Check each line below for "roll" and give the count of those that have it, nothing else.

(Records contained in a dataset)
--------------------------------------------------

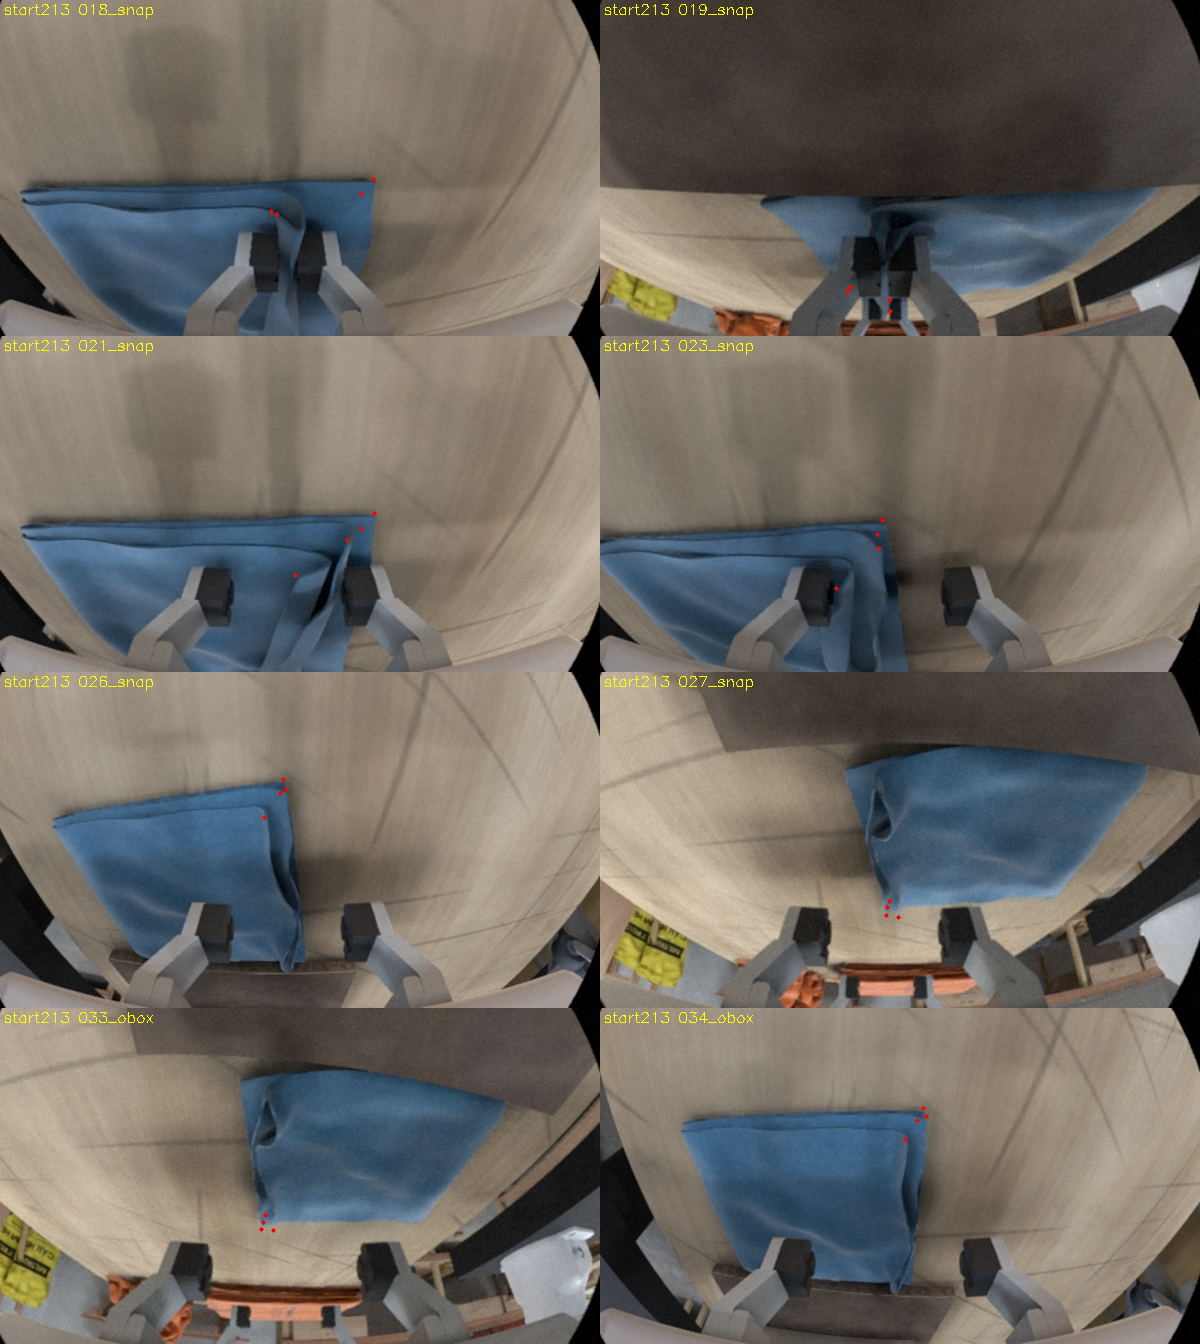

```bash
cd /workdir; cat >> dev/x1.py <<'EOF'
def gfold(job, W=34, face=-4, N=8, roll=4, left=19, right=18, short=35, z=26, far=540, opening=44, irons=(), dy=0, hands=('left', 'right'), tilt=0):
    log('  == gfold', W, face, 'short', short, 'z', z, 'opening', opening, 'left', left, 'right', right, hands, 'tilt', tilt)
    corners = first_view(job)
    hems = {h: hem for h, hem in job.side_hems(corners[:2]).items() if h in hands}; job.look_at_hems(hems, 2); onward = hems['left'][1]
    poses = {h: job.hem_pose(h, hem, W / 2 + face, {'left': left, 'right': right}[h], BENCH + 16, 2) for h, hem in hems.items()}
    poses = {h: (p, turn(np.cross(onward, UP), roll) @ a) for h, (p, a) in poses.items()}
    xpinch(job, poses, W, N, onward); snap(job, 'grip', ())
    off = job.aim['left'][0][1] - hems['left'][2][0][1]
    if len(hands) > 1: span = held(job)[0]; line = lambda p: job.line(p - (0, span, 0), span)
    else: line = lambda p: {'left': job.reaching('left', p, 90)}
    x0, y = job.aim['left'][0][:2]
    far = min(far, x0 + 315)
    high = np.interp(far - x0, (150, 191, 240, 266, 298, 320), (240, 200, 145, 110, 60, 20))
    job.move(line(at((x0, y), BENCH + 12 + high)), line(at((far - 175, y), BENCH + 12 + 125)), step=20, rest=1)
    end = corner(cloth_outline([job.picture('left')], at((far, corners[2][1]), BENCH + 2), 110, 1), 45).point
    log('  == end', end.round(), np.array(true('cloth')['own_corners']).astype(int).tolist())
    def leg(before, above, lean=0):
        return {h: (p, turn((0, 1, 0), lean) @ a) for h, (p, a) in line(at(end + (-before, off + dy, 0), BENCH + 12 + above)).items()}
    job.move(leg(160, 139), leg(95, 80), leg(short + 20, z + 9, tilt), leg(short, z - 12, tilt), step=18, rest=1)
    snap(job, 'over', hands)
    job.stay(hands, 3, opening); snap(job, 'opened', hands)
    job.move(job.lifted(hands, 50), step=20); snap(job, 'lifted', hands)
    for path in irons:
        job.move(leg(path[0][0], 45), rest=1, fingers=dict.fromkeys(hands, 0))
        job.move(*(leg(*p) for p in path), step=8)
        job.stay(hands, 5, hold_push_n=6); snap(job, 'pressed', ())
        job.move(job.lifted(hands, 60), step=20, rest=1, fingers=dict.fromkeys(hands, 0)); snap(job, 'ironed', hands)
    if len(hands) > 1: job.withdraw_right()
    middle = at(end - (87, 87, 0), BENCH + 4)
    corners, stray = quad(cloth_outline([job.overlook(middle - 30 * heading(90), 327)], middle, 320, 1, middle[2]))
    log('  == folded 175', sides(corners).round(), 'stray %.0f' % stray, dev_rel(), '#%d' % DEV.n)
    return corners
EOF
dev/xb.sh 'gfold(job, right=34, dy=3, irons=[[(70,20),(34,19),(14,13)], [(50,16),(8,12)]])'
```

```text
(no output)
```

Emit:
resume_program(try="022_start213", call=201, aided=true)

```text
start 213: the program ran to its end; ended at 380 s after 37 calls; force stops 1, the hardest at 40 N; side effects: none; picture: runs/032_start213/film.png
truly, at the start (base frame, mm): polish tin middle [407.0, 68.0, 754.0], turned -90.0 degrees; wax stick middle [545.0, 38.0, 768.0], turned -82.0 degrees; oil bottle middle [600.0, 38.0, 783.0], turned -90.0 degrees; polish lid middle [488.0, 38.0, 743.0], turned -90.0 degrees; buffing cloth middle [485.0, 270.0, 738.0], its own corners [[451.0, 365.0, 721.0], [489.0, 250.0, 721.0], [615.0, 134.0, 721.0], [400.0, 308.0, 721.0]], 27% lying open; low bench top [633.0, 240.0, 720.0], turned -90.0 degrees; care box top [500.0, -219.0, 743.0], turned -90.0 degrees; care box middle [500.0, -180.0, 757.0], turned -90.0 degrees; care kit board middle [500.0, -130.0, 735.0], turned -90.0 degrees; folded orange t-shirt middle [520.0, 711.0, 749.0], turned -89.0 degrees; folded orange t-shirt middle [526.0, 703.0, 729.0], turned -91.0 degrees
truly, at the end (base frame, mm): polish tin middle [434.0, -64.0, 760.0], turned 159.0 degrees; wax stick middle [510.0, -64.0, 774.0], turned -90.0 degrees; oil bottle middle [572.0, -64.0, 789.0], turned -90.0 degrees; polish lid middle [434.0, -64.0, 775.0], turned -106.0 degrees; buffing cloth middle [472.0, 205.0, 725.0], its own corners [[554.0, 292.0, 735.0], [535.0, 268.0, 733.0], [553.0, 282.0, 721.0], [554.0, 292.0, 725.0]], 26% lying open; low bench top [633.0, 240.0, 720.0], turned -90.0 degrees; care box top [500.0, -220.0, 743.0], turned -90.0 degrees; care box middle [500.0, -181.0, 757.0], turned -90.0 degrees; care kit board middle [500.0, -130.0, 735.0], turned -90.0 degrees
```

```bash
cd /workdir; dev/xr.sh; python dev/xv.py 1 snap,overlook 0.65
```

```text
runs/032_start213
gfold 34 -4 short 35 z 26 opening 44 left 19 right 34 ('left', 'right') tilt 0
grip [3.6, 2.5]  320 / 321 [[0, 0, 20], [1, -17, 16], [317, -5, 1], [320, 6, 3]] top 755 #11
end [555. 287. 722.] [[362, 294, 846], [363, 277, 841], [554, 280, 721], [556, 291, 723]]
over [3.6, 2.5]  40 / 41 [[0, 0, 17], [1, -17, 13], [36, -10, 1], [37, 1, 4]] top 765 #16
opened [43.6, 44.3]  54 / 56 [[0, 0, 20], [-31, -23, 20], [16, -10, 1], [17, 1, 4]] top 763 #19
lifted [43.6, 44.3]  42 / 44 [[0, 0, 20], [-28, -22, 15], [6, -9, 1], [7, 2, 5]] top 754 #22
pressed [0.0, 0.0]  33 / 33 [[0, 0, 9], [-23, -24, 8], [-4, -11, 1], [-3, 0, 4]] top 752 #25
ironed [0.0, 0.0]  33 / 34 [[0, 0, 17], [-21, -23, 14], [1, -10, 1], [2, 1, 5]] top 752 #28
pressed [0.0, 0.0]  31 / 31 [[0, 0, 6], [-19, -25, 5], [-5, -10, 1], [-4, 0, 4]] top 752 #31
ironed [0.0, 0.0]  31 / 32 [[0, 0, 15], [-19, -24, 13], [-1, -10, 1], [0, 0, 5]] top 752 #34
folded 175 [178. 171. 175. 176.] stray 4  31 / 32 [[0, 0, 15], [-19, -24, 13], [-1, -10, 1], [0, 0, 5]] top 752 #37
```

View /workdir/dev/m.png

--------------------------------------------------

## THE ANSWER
2